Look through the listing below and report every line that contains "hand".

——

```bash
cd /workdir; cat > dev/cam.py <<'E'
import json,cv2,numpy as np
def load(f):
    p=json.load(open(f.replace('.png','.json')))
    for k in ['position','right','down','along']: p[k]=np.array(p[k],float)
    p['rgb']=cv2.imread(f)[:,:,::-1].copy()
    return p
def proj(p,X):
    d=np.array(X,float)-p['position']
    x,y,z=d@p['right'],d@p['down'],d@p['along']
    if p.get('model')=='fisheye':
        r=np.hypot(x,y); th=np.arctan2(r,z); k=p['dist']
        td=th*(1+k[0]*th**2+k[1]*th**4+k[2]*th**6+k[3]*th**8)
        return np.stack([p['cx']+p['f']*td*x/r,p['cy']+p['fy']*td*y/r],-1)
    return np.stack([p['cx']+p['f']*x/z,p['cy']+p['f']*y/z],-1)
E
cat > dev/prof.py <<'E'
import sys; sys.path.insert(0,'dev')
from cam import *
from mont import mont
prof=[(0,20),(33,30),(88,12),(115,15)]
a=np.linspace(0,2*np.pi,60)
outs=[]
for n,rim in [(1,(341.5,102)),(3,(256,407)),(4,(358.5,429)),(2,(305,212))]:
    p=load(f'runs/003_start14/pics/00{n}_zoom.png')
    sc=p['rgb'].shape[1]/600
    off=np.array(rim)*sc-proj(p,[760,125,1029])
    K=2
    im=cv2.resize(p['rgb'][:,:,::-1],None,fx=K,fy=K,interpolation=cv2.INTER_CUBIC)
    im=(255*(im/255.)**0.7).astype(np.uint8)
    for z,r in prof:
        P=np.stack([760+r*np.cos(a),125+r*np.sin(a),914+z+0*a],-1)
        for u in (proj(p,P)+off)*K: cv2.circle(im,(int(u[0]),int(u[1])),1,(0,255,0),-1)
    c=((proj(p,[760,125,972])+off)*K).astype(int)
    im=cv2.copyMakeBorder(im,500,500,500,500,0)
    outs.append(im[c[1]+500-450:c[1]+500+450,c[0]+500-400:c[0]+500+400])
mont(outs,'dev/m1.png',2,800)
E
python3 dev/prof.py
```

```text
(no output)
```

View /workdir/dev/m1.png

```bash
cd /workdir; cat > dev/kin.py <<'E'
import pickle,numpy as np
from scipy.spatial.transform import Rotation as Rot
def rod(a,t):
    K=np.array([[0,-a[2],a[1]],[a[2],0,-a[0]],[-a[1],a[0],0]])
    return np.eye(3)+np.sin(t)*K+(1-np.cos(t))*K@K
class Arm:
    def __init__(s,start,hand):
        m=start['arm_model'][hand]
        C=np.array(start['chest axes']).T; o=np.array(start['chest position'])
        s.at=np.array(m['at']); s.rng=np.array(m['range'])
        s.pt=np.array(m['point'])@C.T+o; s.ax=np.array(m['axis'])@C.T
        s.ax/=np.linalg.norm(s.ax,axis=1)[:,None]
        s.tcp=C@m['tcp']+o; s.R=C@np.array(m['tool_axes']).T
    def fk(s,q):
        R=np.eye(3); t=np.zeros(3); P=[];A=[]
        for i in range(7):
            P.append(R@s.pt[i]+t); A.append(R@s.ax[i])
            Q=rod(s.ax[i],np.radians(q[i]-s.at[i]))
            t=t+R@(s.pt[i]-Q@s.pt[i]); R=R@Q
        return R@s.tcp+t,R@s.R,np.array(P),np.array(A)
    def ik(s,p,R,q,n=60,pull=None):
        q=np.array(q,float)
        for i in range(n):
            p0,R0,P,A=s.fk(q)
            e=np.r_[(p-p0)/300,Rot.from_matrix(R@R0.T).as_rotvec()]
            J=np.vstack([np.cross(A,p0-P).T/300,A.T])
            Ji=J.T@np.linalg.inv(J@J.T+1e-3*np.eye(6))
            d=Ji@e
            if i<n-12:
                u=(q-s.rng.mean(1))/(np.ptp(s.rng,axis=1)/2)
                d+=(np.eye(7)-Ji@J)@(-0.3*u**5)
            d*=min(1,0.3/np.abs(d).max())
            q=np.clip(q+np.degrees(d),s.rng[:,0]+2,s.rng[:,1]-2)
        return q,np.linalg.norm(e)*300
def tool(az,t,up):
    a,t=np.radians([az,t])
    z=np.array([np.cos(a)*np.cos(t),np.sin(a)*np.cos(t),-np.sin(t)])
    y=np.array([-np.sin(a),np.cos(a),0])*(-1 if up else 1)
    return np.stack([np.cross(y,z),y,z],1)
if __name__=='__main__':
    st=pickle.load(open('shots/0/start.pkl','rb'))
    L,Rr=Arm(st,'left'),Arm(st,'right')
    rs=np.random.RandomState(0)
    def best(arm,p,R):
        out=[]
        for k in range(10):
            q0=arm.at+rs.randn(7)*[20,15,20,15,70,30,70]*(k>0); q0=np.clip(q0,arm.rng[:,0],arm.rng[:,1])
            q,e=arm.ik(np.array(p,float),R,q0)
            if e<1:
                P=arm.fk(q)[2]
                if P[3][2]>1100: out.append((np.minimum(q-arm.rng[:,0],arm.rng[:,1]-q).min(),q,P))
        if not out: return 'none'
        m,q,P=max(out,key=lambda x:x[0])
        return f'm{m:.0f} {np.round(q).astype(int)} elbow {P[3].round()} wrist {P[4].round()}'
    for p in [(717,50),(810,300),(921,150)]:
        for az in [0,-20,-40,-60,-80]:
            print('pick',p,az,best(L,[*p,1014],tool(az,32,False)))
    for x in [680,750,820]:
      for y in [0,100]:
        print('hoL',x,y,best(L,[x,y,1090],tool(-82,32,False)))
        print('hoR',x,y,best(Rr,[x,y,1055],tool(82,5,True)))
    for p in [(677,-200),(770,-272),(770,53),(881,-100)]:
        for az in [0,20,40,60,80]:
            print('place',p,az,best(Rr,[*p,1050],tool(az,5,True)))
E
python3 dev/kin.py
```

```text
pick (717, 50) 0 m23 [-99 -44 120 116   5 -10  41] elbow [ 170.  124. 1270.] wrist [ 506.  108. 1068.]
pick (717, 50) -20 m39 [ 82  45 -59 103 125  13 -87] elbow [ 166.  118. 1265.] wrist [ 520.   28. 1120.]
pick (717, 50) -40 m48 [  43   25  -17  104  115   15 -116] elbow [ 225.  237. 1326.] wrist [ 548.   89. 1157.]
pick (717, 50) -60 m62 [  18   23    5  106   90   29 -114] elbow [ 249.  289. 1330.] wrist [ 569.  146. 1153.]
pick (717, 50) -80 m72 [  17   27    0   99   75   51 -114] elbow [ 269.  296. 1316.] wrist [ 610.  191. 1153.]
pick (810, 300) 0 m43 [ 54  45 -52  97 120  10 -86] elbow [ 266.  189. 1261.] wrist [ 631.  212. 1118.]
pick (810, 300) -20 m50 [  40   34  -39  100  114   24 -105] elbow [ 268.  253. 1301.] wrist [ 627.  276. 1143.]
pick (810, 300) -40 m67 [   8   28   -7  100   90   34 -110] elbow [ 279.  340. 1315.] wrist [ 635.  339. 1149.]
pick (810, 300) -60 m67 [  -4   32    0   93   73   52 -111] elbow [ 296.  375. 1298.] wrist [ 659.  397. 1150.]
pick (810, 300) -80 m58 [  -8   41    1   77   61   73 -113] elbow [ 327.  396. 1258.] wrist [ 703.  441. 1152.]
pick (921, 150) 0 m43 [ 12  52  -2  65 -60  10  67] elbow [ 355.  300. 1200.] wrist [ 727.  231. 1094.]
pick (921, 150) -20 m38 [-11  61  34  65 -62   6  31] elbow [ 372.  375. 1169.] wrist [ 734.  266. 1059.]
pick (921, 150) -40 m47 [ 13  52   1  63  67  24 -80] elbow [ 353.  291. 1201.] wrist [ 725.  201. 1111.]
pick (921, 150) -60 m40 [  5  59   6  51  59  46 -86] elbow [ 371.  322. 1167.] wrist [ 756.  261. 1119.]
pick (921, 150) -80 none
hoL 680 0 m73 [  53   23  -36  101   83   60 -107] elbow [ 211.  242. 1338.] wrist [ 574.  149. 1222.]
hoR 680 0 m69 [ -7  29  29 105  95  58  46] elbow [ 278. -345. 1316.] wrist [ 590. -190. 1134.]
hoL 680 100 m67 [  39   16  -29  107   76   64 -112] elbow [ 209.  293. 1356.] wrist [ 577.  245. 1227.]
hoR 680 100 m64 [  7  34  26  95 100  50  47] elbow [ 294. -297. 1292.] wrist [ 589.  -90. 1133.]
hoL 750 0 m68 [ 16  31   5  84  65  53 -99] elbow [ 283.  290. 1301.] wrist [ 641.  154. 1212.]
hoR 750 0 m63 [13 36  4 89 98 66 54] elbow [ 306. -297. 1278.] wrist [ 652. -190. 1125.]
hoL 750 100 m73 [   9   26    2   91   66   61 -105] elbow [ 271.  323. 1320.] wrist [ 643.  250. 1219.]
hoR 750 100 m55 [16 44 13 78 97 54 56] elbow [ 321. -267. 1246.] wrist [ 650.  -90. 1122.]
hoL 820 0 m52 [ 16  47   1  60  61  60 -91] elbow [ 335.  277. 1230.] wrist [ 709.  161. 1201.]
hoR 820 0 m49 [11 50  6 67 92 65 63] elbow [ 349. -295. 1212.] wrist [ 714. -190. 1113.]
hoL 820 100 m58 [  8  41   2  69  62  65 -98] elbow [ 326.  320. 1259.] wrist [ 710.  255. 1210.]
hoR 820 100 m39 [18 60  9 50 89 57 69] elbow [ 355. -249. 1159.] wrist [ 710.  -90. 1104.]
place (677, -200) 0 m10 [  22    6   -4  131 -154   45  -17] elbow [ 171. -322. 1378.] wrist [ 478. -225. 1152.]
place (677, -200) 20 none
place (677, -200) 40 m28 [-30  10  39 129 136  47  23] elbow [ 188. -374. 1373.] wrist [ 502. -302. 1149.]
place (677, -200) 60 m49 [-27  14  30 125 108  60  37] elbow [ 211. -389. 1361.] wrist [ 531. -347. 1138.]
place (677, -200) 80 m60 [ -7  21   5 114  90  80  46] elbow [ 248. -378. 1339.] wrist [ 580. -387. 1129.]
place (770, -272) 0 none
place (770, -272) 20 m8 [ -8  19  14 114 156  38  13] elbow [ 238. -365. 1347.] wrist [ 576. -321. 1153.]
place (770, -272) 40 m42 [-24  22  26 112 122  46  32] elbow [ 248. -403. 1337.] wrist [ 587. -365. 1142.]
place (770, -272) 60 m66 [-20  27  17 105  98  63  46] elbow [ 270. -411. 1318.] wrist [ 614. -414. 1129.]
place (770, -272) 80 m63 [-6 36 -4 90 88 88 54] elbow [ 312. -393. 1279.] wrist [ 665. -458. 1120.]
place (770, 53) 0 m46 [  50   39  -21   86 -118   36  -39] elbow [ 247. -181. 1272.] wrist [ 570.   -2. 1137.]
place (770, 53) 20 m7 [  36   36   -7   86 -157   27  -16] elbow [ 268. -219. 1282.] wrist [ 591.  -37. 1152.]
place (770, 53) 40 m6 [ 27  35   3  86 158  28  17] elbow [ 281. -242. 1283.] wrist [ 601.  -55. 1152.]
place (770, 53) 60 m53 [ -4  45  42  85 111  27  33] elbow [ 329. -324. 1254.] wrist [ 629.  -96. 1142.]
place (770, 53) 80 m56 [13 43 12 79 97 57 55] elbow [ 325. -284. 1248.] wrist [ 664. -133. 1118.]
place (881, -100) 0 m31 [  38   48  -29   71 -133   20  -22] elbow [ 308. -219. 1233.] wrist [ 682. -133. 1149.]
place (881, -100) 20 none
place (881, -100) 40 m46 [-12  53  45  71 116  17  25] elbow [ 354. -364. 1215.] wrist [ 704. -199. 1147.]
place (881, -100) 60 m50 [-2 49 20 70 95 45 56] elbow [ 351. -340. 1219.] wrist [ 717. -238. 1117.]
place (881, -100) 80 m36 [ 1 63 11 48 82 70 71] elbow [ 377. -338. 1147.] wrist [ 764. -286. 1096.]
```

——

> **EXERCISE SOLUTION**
    def __init__(s,start,hand):
        m=start['arm_model'][hand]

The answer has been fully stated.